Obama and Biden release tax returns. Will Trump, Palin, and other contenders?

President Obama and Vice President Biden release their returns on Tax Day. Sarah Palin last released hers as a VP candidate in 2008, and The Donald's finances are carefully guarded.

AP Photo/Carolyn Kaster, File
President Barack Obama speaks to media in the Oval Office of the White House in Washington on April 14.

President Obama said last week that he doesn’t need a tax cut if that would mean cutting Medicare benefits for seniors or Head Start programs for children. Now the president's tax return, released Monday, lets you judge whether the commander in chief could use a tax break.

He and Michelle Obama paid $453,770 in federal taxes last year, out of a combined $1,728,096 income. Most of that income came from sales of the president’s books.

The tax return also reveals that the first couple donated $245,075 to charity – about 14 percent of their income. The single biggest recipient was the Fisher House Foundation, which manages a scholarship fund for the children of killed or disabled soldiers. Fisher House received $131,075 in royalties from Mr. Obama’s children’s book, “Of Thee I Sing.”
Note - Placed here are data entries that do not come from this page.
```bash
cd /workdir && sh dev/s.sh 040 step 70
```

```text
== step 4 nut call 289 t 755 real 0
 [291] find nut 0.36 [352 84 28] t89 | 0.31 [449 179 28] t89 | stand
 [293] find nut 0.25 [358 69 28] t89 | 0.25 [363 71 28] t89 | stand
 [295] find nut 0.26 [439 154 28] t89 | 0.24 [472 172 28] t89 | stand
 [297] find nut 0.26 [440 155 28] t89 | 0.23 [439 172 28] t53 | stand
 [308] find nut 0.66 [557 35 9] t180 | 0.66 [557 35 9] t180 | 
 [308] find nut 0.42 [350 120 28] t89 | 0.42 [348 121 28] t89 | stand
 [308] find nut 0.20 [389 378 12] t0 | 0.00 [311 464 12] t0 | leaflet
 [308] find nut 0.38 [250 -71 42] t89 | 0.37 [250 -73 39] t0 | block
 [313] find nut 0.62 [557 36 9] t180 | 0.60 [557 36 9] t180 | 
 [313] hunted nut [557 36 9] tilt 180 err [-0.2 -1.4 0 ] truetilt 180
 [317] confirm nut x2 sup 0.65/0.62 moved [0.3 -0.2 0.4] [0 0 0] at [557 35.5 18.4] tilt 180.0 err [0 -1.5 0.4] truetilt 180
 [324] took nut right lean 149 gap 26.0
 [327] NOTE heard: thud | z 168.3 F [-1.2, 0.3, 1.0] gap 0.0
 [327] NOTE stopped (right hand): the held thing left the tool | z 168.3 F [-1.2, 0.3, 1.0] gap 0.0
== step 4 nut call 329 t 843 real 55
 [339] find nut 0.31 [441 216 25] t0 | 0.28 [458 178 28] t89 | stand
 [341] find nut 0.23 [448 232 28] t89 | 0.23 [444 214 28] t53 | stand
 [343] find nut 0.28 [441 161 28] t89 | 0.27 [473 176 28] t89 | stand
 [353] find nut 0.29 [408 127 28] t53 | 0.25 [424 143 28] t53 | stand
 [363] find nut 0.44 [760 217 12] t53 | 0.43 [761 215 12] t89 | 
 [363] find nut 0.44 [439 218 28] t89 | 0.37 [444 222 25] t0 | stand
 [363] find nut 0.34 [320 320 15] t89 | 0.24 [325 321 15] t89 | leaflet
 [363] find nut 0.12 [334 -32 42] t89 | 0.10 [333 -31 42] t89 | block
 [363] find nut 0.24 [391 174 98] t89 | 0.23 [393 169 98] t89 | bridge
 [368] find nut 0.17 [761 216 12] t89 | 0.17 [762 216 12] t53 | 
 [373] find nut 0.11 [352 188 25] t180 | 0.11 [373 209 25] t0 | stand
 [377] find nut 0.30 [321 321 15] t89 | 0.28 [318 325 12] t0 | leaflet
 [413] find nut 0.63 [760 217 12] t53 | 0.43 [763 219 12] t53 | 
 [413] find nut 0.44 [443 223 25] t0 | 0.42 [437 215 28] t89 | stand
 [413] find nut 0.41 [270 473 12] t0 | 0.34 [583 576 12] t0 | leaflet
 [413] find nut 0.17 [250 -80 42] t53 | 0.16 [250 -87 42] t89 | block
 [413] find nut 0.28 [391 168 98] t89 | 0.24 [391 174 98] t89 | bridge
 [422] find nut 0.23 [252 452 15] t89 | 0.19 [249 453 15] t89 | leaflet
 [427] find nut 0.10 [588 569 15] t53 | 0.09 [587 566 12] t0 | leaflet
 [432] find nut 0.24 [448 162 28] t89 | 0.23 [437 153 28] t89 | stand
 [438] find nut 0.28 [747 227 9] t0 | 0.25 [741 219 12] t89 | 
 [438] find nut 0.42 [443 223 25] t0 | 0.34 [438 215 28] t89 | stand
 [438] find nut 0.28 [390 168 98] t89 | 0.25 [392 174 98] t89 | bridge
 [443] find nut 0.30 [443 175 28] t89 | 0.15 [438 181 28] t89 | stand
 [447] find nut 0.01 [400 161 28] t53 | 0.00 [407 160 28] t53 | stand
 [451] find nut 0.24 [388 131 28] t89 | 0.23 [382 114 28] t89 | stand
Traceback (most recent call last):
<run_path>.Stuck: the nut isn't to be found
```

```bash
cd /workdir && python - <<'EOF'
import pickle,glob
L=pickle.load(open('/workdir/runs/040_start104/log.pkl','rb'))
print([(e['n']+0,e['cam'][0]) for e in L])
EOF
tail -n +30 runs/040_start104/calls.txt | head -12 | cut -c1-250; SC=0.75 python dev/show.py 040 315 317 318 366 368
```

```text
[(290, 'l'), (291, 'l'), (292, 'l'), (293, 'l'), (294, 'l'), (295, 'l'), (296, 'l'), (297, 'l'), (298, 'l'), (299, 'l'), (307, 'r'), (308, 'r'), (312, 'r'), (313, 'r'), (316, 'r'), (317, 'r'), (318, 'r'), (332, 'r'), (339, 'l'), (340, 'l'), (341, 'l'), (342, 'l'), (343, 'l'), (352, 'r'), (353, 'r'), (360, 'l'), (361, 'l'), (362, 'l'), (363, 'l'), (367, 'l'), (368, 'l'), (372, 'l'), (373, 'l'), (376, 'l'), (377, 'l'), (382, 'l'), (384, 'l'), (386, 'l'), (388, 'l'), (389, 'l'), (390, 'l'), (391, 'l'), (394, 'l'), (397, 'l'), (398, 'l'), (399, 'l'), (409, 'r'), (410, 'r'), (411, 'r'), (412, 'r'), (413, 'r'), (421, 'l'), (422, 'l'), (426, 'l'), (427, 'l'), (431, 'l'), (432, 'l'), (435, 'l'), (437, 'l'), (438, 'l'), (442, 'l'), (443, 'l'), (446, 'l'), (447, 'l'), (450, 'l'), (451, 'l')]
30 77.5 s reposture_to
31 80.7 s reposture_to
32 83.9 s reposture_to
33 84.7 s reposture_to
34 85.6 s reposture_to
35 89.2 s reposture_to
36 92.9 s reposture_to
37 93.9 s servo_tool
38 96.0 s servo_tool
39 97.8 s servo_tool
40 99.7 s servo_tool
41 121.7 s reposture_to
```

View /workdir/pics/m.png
In 2009, the first family reported an income of $5.5 million, thanks to a post-election surge in book sales.

What about Vice President Joe Biden, who in 2008 called himself the second-poorest member of Congress? His fortunes have improved. For 2008, he and Jill Biden reported an adjusted gross income of $269,256, which looked rather modest when compared with those of Mr. Biden's congressional colleagues, nearly half of whom were millionaires.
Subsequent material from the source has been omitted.